Hi all,
I'm using the FHT library from Open Music Labs to analyze the spectrum from a MAX9814 mic amp from Adafruit. I've adapted the example code to use the included octave function:
#define OCTAVE 1 // use the octave output function
#define FHT_N 256 // set to 256 point fht
#include <FHT.h> // include the library
void setup() {
Serial.begin(115200); // use the serial port
//TIMSK0 = 0; // turn off timer0 for lower jitter
ADCSRA = 0xe5; // set the adc to free running mode
ADMUX = 0x40; // use adc0
DIDR0 = 0x01; // turn off the digital input for adc0
}
void loop() {
while(1) { // reduces jitter
cli(); // UDRE interrupt slows this way down on arduino1.0
for (int i = 0 ; i < FHT_N ; i++) { // save 256 samples
while(!(ADCSRA & 0x10)); // wait for adc to be ready
ADCSRA = 0xf5; // restart adc
byte m = ADCL; // fetch adc data
byte j = ADCH;
int k = (j << 8) | m; // form into an int
k -= 245; // used to be 0x0200, form into a signed int
k <<= 6; // form into a 16b signed int
fht_input[i] = k; // put real data into bins
}
fht_window(); // window the data for better frequency response
fht_reorder(); // reorder the data before doing the fht
fht_run(); // process the data in the fht
fht_mag_octave(); // take the output of the fht
sei();
Serial.println("start");
for (int i = 0; i < LOG_N; i++) {
Serial.println(fht_oct_out[i]);
}
delay(1000);
}
}
The output is responsive to sounds played on my phone (both "pure tones" and music).

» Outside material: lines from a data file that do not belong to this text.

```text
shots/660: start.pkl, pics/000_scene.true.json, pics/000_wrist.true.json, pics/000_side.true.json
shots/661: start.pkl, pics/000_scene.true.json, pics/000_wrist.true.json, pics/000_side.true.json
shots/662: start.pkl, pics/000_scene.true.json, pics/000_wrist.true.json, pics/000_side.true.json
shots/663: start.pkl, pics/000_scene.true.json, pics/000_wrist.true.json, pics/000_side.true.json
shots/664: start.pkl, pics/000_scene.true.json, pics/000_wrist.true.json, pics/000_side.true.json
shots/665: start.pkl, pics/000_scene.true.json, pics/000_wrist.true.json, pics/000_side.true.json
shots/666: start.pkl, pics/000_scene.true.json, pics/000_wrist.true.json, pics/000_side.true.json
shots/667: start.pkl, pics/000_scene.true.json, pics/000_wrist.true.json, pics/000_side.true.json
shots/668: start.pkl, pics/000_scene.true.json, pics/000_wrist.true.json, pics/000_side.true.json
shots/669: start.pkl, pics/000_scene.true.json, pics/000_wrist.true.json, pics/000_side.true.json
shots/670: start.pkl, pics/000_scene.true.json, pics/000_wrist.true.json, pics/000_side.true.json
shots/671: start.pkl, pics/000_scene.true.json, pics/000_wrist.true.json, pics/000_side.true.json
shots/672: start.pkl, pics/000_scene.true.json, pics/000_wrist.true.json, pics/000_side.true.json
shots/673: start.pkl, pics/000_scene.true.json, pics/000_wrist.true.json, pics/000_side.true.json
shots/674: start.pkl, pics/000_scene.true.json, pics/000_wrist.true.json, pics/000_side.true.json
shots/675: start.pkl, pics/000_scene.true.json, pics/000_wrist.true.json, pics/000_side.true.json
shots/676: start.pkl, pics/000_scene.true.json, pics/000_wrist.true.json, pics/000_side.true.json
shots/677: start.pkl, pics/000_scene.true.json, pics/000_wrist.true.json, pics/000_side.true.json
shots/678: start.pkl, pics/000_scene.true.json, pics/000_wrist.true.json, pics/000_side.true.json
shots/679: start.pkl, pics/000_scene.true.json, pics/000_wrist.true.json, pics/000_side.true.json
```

The problem is that all eight bins output ~70 at typical noise levels and only reach up to ~140 even when I bring my phone's speaker right next to the mic. Is it possible to give myself a greater range of values here? I'm worried that the automatic gain of the mic might make this quite hard, but I'm not sure that it would. Thanks!
austinsid:
The output is responsive to sounds played on my phone (both "pure tones" and music). The problem is that all eight bins output ~70 at typical noise levels and only reach up to ~140 even when I bring my phone's speaker right next to the mic. Is it possible to give myself a greater range of values here? I'm worried that the automatic gain of the mic might make this quite hard, but I'm not sure that it would. Thanks!
I've had a quick look at the FHT library and it says:
fht_mag_octave() - This outputs the RMS value of the bins in an octave (doubling of frequencies) format. This is more useful in some ways, as it is closer to how humans perceive sound. It doesn't take any variables, and doesn't return any variables. The input is taken from fht_output[] and returned in fht_oct_out[]. The data is represented as an 8b value of 16*log2(sqrt(mag)).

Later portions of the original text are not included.